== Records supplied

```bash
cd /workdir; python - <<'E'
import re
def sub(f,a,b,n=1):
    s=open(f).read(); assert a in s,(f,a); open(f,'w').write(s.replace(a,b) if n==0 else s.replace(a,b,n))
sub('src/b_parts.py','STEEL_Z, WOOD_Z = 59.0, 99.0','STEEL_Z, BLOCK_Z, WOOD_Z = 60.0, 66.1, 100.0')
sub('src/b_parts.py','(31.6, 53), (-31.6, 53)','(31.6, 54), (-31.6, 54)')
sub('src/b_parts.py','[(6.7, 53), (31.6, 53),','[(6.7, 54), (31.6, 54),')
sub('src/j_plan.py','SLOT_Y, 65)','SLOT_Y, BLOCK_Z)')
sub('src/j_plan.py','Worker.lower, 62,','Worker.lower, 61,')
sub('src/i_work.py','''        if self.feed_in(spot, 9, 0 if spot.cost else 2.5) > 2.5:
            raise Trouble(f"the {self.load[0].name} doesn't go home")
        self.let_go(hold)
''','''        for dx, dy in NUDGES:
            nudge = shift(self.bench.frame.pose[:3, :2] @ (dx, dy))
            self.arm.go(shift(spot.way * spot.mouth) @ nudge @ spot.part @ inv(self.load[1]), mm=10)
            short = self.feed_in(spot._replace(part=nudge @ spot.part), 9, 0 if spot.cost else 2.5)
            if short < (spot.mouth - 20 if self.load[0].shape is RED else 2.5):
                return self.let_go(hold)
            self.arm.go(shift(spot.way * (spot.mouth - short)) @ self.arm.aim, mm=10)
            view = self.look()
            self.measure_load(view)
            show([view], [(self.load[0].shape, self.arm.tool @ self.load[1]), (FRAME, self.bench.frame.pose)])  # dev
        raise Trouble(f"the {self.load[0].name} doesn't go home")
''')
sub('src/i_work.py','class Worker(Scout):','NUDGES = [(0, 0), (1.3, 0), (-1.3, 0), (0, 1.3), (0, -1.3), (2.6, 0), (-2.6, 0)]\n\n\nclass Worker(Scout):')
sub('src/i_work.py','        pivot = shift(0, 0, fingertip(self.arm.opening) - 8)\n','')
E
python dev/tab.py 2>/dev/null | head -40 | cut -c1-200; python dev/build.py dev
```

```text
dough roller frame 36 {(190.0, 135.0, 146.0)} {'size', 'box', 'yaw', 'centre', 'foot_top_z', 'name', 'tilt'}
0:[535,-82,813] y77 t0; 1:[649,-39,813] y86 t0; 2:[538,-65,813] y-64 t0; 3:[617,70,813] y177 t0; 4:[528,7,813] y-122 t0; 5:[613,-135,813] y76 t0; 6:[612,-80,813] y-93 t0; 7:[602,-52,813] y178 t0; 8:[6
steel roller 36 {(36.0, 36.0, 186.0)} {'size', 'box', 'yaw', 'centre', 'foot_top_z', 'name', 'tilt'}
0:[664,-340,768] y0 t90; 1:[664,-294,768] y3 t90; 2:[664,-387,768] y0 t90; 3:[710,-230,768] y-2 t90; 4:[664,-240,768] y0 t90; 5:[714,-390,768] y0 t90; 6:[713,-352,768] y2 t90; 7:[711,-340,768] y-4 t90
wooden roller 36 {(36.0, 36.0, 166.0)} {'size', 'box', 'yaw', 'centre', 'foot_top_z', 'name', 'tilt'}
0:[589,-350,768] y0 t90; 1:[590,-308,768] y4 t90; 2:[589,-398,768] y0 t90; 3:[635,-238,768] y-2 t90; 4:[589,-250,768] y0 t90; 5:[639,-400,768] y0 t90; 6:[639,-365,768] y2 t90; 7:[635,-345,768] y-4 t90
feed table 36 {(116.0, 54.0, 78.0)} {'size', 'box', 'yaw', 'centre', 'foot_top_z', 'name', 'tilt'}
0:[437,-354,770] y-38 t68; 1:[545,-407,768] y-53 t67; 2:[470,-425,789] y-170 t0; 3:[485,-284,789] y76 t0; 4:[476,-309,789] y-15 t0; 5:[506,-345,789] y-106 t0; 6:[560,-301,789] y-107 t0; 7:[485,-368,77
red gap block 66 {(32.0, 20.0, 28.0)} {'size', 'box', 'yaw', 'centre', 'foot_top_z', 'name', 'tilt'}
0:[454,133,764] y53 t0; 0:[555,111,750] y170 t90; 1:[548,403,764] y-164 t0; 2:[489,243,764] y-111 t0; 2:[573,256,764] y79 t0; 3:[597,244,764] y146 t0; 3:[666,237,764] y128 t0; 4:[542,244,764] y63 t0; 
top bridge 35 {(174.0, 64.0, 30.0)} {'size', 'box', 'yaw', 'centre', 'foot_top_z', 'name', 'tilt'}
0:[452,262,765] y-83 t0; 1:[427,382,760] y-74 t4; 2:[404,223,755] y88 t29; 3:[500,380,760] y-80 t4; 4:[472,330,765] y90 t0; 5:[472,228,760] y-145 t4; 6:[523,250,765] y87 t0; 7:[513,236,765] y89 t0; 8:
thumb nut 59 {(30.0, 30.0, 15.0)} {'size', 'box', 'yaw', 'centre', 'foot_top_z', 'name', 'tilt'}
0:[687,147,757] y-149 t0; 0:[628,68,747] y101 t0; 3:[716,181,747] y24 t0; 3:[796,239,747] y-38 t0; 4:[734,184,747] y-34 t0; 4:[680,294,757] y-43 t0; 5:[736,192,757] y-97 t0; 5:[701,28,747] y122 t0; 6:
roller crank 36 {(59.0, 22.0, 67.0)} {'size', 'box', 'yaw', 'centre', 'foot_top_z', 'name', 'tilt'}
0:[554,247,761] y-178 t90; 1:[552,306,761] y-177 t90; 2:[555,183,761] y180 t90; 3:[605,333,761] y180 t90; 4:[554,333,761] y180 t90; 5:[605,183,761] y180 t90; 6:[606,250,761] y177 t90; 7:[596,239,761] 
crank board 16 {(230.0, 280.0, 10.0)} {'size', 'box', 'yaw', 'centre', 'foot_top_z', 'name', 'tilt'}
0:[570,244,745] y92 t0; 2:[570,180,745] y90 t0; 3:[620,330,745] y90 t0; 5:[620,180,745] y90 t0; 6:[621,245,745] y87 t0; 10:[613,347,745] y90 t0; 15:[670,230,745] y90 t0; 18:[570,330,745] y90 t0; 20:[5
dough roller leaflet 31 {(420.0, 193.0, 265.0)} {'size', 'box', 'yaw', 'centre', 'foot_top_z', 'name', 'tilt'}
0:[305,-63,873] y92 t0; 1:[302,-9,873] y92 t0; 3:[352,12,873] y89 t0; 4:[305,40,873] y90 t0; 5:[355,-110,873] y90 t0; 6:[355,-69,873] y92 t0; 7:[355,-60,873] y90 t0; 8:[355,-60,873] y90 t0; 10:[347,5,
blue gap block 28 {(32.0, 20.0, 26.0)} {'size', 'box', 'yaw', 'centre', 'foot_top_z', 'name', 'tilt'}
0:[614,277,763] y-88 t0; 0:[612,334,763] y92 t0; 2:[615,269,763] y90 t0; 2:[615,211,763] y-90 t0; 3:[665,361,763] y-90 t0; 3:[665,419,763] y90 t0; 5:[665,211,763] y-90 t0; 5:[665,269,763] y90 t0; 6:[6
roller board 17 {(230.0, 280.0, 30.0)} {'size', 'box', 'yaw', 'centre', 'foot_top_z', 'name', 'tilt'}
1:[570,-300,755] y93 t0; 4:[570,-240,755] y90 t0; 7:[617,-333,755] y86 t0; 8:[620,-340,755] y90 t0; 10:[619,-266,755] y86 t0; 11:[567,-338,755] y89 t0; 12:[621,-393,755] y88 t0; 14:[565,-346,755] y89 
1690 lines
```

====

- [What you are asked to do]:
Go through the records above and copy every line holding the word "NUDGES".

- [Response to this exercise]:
''','''        for dx, dy in NUDGES:
sub('src/i_work.py','class Worker(Scout):','NUDGES = [(0, 0), (1.3, 0), (-1.3, 0), (0, 1.3), (0, -1.3), (2.6, 0), (-2.6, 0)]\n\n\nclass Worker(Scout):')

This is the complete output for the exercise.